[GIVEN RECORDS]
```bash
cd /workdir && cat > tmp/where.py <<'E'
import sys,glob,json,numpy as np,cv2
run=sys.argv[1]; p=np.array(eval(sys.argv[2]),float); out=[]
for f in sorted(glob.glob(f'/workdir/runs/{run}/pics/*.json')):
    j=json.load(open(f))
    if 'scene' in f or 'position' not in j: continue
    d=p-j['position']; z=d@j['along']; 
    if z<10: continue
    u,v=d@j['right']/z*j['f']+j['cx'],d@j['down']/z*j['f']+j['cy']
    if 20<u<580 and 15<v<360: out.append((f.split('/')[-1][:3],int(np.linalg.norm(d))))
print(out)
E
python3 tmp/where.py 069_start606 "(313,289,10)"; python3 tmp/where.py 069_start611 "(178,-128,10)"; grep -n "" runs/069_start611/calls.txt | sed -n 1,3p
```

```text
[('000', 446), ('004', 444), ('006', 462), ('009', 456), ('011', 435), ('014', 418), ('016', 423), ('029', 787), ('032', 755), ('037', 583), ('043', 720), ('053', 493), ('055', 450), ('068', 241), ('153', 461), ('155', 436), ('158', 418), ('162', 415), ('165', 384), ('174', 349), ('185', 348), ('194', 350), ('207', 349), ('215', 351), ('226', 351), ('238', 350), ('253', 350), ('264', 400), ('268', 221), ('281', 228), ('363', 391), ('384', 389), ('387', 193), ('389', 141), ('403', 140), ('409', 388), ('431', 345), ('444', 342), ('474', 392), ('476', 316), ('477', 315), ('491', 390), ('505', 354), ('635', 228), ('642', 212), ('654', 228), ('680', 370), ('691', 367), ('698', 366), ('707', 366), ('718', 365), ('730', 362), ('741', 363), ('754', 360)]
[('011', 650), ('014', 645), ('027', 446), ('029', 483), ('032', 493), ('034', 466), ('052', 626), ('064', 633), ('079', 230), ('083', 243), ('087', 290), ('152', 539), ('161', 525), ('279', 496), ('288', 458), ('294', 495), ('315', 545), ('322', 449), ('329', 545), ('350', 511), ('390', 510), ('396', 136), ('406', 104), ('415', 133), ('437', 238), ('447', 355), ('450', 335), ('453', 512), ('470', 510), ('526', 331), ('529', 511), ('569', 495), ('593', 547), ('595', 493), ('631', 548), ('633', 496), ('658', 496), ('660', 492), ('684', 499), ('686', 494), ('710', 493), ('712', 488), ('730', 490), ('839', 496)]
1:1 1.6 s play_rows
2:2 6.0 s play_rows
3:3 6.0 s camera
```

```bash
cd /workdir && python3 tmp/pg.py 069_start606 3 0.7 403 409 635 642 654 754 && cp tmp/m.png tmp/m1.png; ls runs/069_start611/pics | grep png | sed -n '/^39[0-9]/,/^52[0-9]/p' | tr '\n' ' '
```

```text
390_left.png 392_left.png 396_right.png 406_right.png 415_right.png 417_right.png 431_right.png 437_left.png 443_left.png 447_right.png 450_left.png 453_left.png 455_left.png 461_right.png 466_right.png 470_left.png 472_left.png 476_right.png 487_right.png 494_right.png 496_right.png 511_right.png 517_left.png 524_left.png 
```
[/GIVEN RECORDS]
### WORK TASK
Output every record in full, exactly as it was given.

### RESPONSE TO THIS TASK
```bash
cd /workdir && cat > tmp/where.py <<'E'
import sys,glob,json,numpy as np,cv2
run=sys.argv[1]; p=np.array(eval(sys.argv[2]),float); out=[]
for f in sorted(glob.glob(f'/workdir/runs/{run}/pics/*.json')):
    j=json.load(open(f))
    if 'scene' in f or 'position' not in j: continue
    d=p-j['position']; z=d@j['along']; 
    if z<10: continue
    u,v=d@j['right']/z*j['f']+j['cx'],d@j['down']/z*j['f']+j['cy']
    if 20<u<580 and 15<v<360: out.append((f.split('/')[-1][:3],int(np.linalg.norm(d))))
print(out)
E
python3 tmp/where.py 069_start606 "(313,289,10)"; python3 tmp/where.py 069_start611 "(178,-128,10)"; grep -n "" runs/069_start611/calls.txt | sed -n 1,3p
```

```text
[('000', 446), ('004', 444), ('006', 462), ('009', 456), ('011', 435), ('014', 418), ('016', 423), ('029', 787), ('032', 755), ('037', 583), ('043', 720), ('053', 493), ('055', 450), ('068', 241), ('153', 461), ('155', 436), ('158', 418), ('162', 415), ('165', 384), ('174', 349), ('185', 348), ('194', 350), ('207', 349), ('215', 351), ('226', 351), ('238', 350), ('253', 350), ('264', 400), ('268', 221), ('281', 228), ('363', 391), ('384', 389), ('387', 193), ('389', 141), ('403', 140), ('409', 388), ('431', 345), ('444', 342), ('474', 392), ('476', 316), ('477', 315), ('491', 390), ('505', 354), ('635', 228), ('642', 212), ('654', 228), ('680', 370), ('691', 367), ('698', 366), ('707', 366), ('718', 365), ('730', 362), ('741', 363), ('754', 360)]
[('011', 650), ('014', 645), ('027', 446), ('029', 483), ('032', 493), ('034', 466), ('052', 626), ('064', 633), ('079', 230), ('083', 243), ('087', 290), ('152', 539), ('161', 525), ('279', 496), ('288', 458), ('294', 495), ('315', 545), ('322', 449), ('329', 545), ('350', 511), ('390', 510), ('396', 136), ('406', 104), ('415', 133), ('437', 238), ('447', 355), ('450', 335), ('453', 512), ('470', 510), ('526', 331), ('529', 511), ('569', 495), ('593', 547), ('595', 493), ('631', 548), ('633', 496), ('658', 496), ('660', 492), ('684', 499), ('686', 494), ('710', 493), ('712', 488), ('730', 490), ('839', 496)]
1:1 1.6 s play_rows
2:2 6.0 s play_rows
3:3 6.0 s camera
```

```bash
cd /workdir && python3 tmp/pg.py 069_start606 3 0.7 403 409 635 642 654 754 && cp tmp/m.png tmp/m1.png; ls runs/069_start611/pics | grep png | sed -n '/^39[0-9]/,/^52[0-9]/p' | tr '\n' ' '
```

```text
390_left.png 392_left.png 396_right.png 406_right.png 415_right.png 417_right.png 431_right.png 437_left.png 443_left.png 447_right.png 450_left.png 453_left.png 455_left.png 461_right.png 466_right.png 470_left.png 472_left.png 476_right.png 487_right.png 494_right.png 496_right.png 511_right.png 517_left.png 524_left.png 
```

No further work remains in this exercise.